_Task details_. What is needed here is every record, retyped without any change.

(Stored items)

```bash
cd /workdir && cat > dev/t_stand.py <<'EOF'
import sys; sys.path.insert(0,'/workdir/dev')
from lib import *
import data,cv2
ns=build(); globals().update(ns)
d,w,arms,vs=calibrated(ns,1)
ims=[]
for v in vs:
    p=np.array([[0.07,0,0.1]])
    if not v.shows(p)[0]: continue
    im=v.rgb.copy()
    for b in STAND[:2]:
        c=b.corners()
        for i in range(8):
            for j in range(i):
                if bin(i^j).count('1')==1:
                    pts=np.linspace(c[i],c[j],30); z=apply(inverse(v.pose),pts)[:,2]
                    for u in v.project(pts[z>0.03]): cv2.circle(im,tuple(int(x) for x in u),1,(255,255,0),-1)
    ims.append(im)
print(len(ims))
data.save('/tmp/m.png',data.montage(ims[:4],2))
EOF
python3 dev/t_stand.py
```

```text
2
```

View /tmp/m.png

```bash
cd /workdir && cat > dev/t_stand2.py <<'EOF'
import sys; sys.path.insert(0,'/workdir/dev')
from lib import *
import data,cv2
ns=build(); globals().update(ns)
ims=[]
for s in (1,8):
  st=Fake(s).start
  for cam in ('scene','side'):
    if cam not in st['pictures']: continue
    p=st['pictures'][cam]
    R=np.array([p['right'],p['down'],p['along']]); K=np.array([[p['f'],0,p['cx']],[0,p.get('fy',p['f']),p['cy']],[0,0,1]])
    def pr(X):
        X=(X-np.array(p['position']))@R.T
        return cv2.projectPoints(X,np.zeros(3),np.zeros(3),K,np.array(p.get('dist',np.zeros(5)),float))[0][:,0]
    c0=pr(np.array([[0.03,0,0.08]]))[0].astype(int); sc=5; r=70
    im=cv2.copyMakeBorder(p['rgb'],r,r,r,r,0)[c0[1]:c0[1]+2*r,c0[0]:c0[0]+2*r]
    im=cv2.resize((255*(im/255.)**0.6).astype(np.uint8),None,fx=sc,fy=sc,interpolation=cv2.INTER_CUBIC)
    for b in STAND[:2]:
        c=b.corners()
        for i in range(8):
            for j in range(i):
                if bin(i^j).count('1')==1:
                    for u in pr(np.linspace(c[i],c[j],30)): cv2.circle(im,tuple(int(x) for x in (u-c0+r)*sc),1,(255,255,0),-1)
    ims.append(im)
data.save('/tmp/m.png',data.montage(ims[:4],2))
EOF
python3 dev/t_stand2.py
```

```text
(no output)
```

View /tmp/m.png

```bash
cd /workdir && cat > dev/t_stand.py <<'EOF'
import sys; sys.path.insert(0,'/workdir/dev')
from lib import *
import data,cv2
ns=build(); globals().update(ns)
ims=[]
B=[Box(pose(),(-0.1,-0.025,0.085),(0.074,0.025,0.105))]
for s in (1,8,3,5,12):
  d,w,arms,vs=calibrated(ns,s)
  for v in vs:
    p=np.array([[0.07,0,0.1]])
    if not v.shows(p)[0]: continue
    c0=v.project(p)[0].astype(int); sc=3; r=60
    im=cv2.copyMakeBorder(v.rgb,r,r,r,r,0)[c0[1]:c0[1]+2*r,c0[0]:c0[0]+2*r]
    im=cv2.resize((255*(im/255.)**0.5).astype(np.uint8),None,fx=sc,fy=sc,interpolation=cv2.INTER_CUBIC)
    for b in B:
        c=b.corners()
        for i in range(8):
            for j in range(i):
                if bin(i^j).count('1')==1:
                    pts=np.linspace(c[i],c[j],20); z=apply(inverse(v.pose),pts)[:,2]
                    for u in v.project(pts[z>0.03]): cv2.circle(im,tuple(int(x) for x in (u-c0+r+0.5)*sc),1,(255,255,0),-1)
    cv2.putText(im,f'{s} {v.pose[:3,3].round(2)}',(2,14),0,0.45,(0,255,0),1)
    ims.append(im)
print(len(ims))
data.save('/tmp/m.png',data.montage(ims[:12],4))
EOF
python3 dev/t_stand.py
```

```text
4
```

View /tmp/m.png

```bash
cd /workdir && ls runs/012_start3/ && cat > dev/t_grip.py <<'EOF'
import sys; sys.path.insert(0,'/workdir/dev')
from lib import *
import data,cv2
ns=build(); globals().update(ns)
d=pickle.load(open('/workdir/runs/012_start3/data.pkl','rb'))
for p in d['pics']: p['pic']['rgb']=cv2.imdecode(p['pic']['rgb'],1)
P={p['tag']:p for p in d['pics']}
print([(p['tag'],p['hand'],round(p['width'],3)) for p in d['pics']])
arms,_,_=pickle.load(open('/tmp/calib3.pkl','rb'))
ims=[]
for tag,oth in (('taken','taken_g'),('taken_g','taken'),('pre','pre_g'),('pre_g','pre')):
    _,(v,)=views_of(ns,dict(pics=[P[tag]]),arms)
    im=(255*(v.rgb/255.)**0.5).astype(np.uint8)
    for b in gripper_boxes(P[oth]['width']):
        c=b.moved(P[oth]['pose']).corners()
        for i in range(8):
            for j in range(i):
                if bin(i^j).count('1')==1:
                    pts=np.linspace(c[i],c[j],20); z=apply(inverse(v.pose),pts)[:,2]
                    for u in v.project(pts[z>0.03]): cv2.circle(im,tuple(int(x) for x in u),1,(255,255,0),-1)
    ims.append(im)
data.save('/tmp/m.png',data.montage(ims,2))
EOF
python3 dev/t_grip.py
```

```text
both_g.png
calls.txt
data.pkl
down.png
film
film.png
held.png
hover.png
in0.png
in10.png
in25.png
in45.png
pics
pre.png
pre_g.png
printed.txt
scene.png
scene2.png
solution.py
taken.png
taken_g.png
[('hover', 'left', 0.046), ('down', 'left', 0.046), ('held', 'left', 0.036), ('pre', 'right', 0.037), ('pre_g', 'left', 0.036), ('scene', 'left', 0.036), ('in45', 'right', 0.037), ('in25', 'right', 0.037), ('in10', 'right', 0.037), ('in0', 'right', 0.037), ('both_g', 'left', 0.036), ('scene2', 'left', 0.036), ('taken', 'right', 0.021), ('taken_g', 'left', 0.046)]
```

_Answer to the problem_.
```bash
cd /workdir && cat > dev/t_stand.py <<'EOF'
import sys; sys.path.insert(0,'/workdir/dev')
from lib import *
import data,cv2
ns=build(); globals().update(ns)
d,w,arms,vs=calibrated(ns,1)
ims=[]
for v in vs:
    p=np.array([[0.07,0,0.1]])
    if not v.shows(p)[0]: continue
    im=v.rgb.copy()
    for b in STAND[:2]:
        c=b.corners()
        for i in range(8):
            for j in range(i):
                if bin(i^j).count('1')==1:
                    pts=np.linspace(c[i],c[j],30); z=apply(inverse(v.pose),pts)[:,2]
                    for u in v.project(pts[z>0.03]): cv2.circle(im,tuple(int(x) for x in u),1,(255,255,0),-1)
    ims.append(im)
print(len(ims))
data.save('/tmp/m.png',data.montage(ims[:4],2))
EOF
python3 dev/t_stand.py
```

```text
2
```

View /tmp/m.png

```bash
cd /workdir && cat > dev/t_stand2.py <<'EOF'
import sys; sys.path.insert(0,'/workdir/dev')
from lib import *
import data,cv2
ns=build(); globals().update(ns)
ims=[]
for s in (1,8):
  st=Fake(s).start
  for cam in ('scene','side'):
    if cam not in st['pictures']: continue
    p=st['pictures'][cam]
    R=np.array([p['right'],p['down'],p['along']]); K=np.array([[p['f'],0,p['cx']],[0,p.get('fy',p['f']),p['cy']],[0,0,1]])
    def pr(X):
        X=(X-np.array(p['position']))@R.T
        return cv2.projectPoints(X,np.zeros(3),np.zeros(3),K,np.array(p.get('dist',np.zeros(5)),float))[0][:,0]
    c0=pr(np.array([[0.03,0,0.08]]))[0].astype(int); sc=5; r=70
    im=cv2.copyMakeBorder(p['rgb'],r,r,r,r,0)[c0[1]:c0[1]+2*r,c0[0]:c0[0]+2*r]
    im=cv2.resize((255*(im/255.)**0.6).astype(np.uint8),None,fx=sc,fy=sc,interpolation=cv2.INTER_CUBIC)
    for b in STAND[:2]:
        c=b.corners()
        for i in range(8):
            for j in range(i):
                if bin(i^j).count('1')==1:
                    for u in pr(np.linspace(c[i],c[j],30)): cv2.circle(im,tuple(int(x) for x in (u-c0+r)*sc),1,(255,255,0),-1)
    ims.append(im)
data.save('/tmp/m.png',data.montage(ims[:4],2))
EOF
python3 dev/t_stand2.py
```

```text
(no output)
```

View /tmp/m.png

```bash
cd /workdir && cat > dev/t_stand.py <<'EOF'
import sys; sys.path.insert(0,'/workdir/dev')
from lib import *
import data,cv2
ns=build(); globals().update(ns)
ims=[]
B=[Box(pose(),(-0.1,-0.025,0.085),(0.074,0.025,0.105))]
for s in (1,8,3,5,12):
  d,w,arms,vs=calibrated(ns,s)
  for v in vs:
    p=np.array([[0.07,0,0.1]])
    if not v.shows(p)[0]: continue
    c0=v.project(p)[0].astype(int); sc=3; r=60
    im=cv2.copyMakeBorder(v.rgb,r,r,r,r,0)[c0[1]:c0[1]+2*r,c0[0]:c0[0]+2*r]
    im=cv2.resize((255*(im/255.)**0.5).astype(np.uint8),None,fx=sc,fy=sc,interpolation=cv2.INTER_CUBIC)
    for b in B:
        c=b.corners()
        for i in range(8):
            for j in range(i):
                if bin(i^j).count('1')==1:
                    pts=np.linspace(c[i],c[j],20); z=apply(inverse(v.pose),pts)[:,2]
                    for u in v.project(pts[z>0.03]): cv2.circle(im,tuple(int(x) for x in (u-c0+r+0.5)*sc),1,(255,255,0),-1)
    cv2.putText(im,f'{s} {v.pose[:3,3].round(2)}',(2,14),0,0.45,(0,255,0),1)
    ims.append(im)
print(len(ims))
data.save('/tmp/m.png',data.montage(ims[:12],4))
EOF
python3 dev/t_stand.py
```

```text
4
```

View /tmp/m.png

```bash
cd /workdir && ls runs/012_start3/ && cat > dev/t_grip.py <<'EOF'
import sys; sys.path.insert(0,'/workdir/dev')
from lib import *
import data,cv2
ns=build(); globals().update(ns)
d=pickle.load(open('/workdir/runs/012_start3/data.pkl','rb'))
for p in d['pics']: p['pic']['rgb']=cv2.imdecode(p['pic']['rgb'],1)
P={p['tag']:p for p in d['pics']}
print([(p['tag'],p['hand'],round(p['width'],3)) for p in d['pics']])
arms,_,_=pickle.load(open('/tmp/calib3.pkl','rb'))
ims=[]
for tag,oth in (('taken','taken_g'),('taken_g','taken'),('pre','pre_g'),('pre_g','pre')):
    _,(v,)=views_of(ns,dict(pics=[P[tag]]),arms)
    im=(255*(v.rgb/255.)**0.5).astype(np.uint8)
    for b in gripper_boxes(P[oth]['width']):
        c=b.moved(P[oth]['pose']).corners()
        for i in range(8):
            for j in range(i):
                if bin(i^j).count('1')==1:
                    pts=np.linspace(c[i],c[j],20); z=apply(inverse(v.pose),pts)[:,2]
                    for u in v.project(pts[z>0.03]): cv2.circle(im,tuple(int(x) for x in u),1,(255,255,0),-1)
    ims.append(im)
data.save('/tmp/m.png',data.montage(ims,2))
EOF
python3 dev/t_grip.py
```

```text
both_g.png
calls.txt
data.pkl
down.png
film
film.png
held.png
hover.png
in0.png
in10.png
in25.png
in45.png
pics
pre.png
pre_g.png
printed.txt
scene.png
scene2.png
solution.py
taken.png
taken_g.png
[('hover', 'left', 0.046), ('down', 'left', 0.046), ('held', 'left', 0.036), ('pre', 'right', 0.037), ('pre_g', 'left', 0.036), ('scene', 'left', 0.036), ('in45', 'right', 0.037), ('in25', 'right', 0.037), ('in10', 'right', 0.037), ('in0', 'right', 0.037), ('both_g', 'left', 0.036), ('scene2', 'left', 0.036), ('taken', 'right', 0.021), ('taken_g', 'left', 0.046)]
```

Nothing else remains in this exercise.